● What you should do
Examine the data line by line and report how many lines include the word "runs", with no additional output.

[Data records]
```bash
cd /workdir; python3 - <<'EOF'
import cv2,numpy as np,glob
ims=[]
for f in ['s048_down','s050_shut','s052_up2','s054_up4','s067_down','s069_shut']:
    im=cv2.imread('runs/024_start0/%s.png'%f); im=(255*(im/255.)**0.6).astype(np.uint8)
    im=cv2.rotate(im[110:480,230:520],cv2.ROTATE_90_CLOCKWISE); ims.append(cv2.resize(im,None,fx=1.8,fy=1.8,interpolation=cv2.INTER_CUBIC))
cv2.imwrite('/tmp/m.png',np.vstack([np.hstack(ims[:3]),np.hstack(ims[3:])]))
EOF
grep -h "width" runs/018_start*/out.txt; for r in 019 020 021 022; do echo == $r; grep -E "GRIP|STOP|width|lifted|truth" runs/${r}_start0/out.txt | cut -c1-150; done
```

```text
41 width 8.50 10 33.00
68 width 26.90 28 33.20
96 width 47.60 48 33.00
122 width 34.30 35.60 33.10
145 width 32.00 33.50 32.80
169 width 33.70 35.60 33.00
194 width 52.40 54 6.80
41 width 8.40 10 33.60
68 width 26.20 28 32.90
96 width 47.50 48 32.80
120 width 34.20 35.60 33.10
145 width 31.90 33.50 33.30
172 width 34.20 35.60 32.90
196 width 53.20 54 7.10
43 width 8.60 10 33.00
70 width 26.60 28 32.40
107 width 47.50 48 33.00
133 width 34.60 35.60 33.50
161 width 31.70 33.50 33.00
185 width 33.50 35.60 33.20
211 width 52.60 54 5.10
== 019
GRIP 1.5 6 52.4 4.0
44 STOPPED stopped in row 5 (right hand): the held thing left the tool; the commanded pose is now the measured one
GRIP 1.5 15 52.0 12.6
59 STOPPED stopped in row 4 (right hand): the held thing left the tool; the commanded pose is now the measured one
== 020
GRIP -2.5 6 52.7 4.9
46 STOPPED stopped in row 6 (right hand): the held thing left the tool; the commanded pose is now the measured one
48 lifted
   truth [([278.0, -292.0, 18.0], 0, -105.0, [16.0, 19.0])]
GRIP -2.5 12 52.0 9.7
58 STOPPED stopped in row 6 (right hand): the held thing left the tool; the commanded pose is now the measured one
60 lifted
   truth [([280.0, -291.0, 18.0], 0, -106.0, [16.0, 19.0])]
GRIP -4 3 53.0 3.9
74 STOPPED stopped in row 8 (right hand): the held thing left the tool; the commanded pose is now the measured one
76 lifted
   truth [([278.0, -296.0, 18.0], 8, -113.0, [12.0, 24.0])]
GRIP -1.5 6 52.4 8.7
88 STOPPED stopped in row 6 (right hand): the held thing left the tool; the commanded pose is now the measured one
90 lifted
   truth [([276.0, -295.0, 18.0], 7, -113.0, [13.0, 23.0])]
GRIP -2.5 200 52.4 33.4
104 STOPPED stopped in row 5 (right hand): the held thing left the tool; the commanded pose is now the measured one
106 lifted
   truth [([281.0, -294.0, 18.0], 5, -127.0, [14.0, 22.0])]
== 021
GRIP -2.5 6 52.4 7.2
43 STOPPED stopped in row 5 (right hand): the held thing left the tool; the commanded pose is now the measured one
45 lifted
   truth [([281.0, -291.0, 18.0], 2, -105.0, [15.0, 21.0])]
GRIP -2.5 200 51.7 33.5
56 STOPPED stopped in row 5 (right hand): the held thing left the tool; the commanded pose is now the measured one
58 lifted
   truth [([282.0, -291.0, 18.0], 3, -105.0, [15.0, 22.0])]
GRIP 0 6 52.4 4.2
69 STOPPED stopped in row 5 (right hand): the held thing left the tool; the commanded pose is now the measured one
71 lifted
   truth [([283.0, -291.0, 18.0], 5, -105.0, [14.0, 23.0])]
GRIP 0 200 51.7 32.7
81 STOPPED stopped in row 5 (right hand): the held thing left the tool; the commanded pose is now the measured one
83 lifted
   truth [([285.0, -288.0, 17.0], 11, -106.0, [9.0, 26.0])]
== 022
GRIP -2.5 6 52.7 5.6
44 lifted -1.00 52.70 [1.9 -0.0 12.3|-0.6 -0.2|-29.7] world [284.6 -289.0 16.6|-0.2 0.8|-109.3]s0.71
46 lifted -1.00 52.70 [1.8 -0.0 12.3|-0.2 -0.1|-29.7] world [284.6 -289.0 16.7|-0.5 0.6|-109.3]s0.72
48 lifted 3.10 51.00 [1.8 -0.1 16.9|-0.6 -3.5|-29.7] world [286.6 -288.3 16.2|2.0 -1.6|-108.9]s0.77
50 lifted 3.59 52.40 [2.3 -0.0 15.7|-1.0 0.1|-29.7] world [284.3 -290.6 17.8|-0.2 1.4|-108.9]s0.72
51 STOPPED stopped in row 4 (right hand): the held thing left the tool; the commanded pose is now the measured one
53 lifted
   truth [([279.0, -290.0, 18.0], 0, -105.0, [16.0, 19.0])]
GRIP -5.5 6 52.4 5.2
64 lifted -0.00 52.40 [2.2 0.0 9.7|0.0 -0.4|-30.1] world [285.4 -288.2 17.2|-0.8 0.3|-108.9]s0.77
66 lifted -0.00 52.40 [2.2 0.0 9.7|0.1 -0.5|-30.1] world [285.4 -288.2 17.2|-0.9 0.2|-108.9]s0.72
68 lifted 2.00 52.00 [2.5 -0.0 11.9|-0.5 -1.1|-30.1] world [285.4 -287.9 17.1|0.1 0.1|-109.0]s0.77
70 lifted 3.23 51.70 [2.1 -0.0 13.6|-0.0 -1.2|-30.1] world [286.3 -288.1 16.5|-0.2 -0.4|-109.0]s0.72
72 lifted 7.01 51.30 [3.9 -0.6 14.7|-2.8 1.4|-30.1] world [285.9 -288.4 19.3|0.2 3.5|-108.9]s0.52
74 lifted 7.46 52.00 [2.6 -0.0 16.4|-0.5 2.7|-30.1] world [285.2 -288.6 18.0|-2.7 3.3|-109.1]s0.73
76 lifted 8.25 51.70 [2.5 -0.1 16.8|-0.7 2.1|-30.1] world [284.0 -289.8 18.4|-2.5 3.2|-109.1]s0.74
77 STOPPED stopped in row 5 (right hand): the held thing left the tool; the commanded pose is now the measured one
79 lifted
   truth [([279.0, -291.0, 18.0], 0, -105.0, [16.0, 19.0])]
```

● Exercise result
2